天还没亮,沈织宁就出发了。
她把乌织锦贴身裹好,外面套了一件旧棉袄,又背了一个布包,包里装着两块小样和几张家里的老照片。顾明远骑着自行车在村口等她,车后座上垫了一块旧麻袋,坐着能舒服些。
从红旗大队到镇上二十里,从镇上到省城还有一百多里。他们要先在镇上坐公共汽车,颠簸三个多小时才能到。
“东西带好了?”顾明远问。
沈织宁拍了拍棉袄里面:“在呢。”
自行车在土路上颠簸,晨风很凉,吹得路两边的玉米叶子哗哗响。沈织宁坐在后座上,一只手抓着车座下面的弹簧,一只手按着胸口——那里藏着沈家几代人的心血,也是“锦色”唯一的希望。
三个半小时后,省城。
陈知行在长途汽车站接他们,骑着一辆半新的凤凰牌自行车。他今天没穿中山装,换了一件灰色的确良衬衫,袖口挽到小臂,看起来很精神。

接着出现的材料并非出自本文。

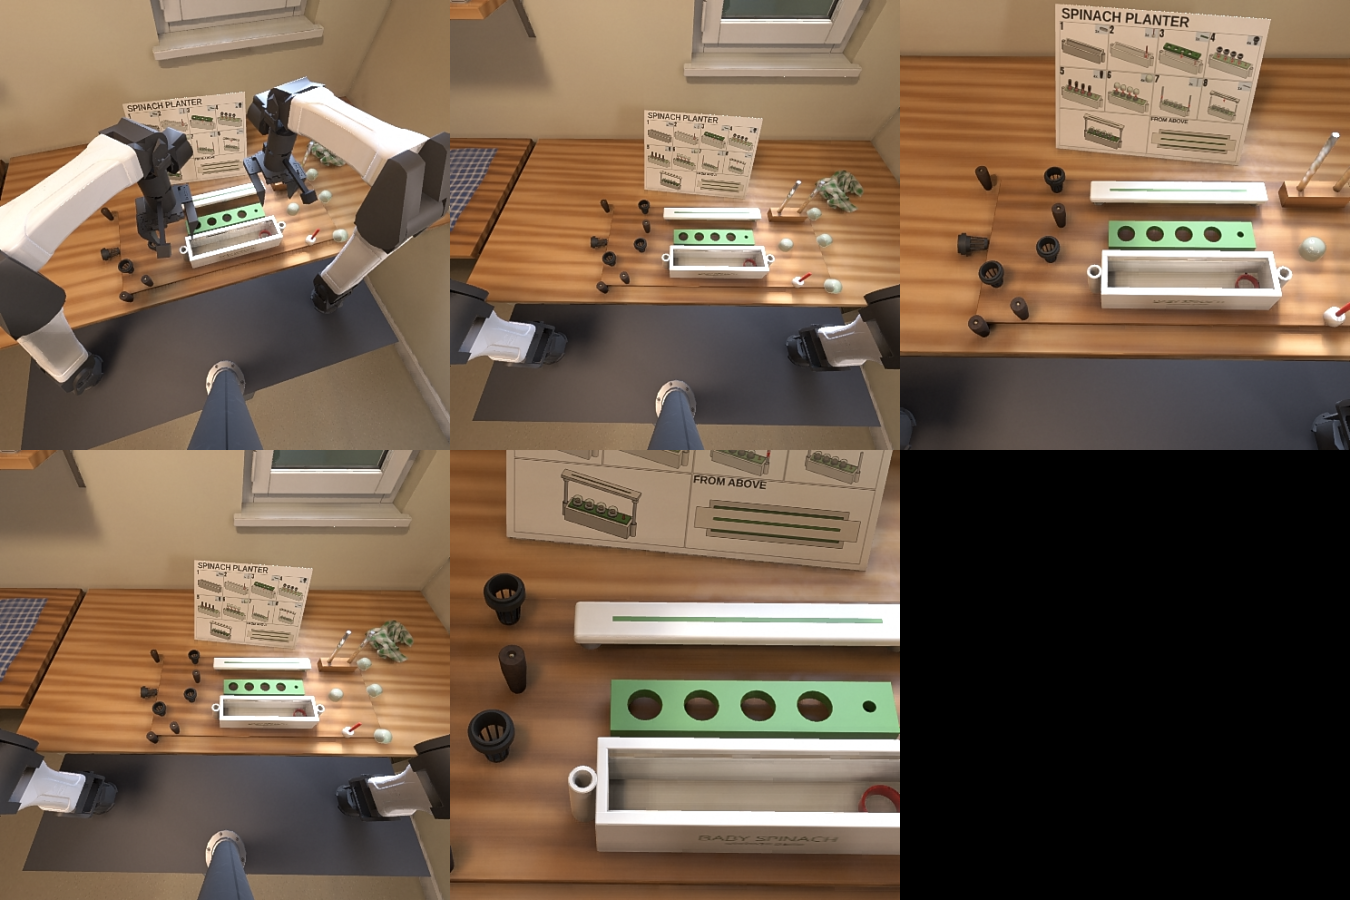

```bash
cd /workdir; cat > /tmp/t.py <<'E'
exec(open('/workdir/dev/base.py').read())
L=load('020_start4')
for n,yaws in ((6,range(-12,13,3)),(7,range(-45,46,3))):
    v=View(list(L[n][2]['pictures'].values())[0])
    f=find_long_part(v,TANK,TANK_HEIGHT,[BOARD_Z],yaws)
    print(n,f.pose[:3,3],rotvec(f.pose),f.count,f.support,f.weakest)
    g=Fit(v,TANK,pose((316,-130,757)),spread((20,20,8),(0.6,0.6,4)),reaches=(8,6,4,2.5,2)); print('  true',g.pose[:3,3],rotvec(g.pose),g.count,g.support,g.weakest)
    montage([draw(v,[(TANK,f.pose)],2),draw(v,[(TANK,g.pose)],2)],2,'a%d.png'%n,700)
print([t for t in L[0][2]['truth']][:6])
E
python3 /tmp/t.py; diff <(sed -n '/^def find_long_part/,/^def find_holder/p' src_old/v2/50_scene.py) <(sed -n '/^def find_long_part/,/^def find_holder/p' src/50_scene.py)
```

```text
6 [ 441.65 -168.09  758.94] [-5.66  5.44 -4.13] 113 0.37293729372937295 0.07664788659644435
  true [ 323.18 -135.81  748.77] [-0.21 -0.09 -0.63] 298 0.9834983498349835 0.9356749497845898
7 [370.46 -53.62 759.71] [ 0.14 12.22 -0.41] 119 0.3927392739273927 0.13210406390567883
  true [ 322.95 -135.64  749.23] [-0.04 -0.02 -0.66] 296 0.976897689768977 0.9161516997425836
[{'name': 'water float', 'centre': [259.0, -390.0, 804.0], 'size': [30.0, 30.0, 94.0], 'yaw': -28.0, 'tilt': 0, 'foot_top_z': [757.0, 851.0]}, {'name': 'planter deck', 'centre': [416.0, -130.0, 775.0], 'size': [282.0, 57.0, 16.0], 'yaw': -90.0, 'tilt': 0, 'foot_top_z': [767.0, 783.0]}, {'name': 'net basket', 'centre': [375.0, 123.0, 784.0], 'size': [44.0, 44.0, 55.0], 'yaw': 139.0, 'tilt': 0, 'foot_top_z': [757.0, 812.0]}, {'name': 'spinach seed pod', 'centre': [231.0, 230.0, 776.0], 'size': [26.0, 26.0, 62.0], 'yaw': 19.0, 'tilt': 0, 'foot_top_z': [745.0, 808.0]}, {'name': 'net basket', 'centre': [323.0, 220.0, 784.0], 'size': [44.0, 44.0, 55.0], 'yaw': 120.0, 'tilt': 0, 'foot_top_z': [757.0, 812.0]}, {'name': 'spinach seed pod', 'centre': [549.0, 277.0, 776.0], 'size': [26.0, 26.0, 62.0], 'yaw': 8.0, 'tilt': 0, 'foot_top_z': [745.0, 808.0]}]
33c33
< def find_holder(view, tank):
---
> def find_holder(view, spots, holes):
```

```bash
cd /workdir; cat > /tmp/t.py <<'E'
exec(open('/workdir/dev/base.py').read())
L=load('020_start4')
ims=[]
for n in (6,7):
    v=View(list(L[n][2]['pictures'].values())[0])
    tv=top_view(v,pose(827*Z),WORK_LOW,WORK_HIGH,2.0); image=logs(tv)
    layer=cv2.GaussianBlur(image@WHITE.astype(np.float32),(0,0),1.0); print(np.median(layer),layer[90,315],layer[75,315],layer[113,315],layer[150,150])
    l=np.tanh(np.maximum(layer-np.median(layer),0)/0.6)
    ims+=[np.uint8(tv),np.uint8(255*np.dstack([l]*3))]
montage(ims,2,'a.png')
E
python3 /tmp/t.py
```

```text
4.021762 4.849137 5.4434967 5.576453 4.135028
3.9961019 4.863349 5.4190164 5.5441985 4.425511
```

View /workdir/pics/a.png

“走,先去我办公室坐坐,中午我请你们吃饭。”他笑着说,但目光落在沈织宁身上时,多看了两眼——这姑娘脸色不太好,眼底有青黑,明显是没睡好。
沈织宁没客气,直接说了来意:“陈同志,我今天来,除了谈订单的事,还有一件事想请你帮忙。”
她从棉袄里把那包乌织锦取出来,在陈知行的办公室里打开。
黑色的锦缎铺在办公桌上,在日光灯下泛出一种幽深的紫黑色光泽。布料不大,大约一米见方,没有纹样,但光是这颜色和质感,就足以让人移不开眼。
陈知行是搞纺织品外贸的,见过不少好东西。但看到这块料子的时候,他的手指顿了一下,然后才伸手去摸。
“这是……乌织锦?”他的声音带着不确定。
“明代宫廷乌织锦。”沈织宁说,“用五倍子和皂矾反复染色,至少十几道工序,才能染出这种黑中透紫、紫中泛光的效果。这块料子,是我曾祖手里传下来的,至少有一百五十年以上的历史。”
陈知行把料子翻过来看背面,又对着光看,眉头越皱越紧。
“沈织宁,我跟你说实话。”他放下料子,语气很认真,“这块东西,我拿不准。它的品相太好了,好到我不敢相信是明代的。如果它是真的,价值不菲;如果是高仿的,那就一文不值。”
“所以我想请你帮我找个人鉴定。”沈织宁说,“省城有没有靠谱的古董商或者收藏家?最好是懂织锦的。”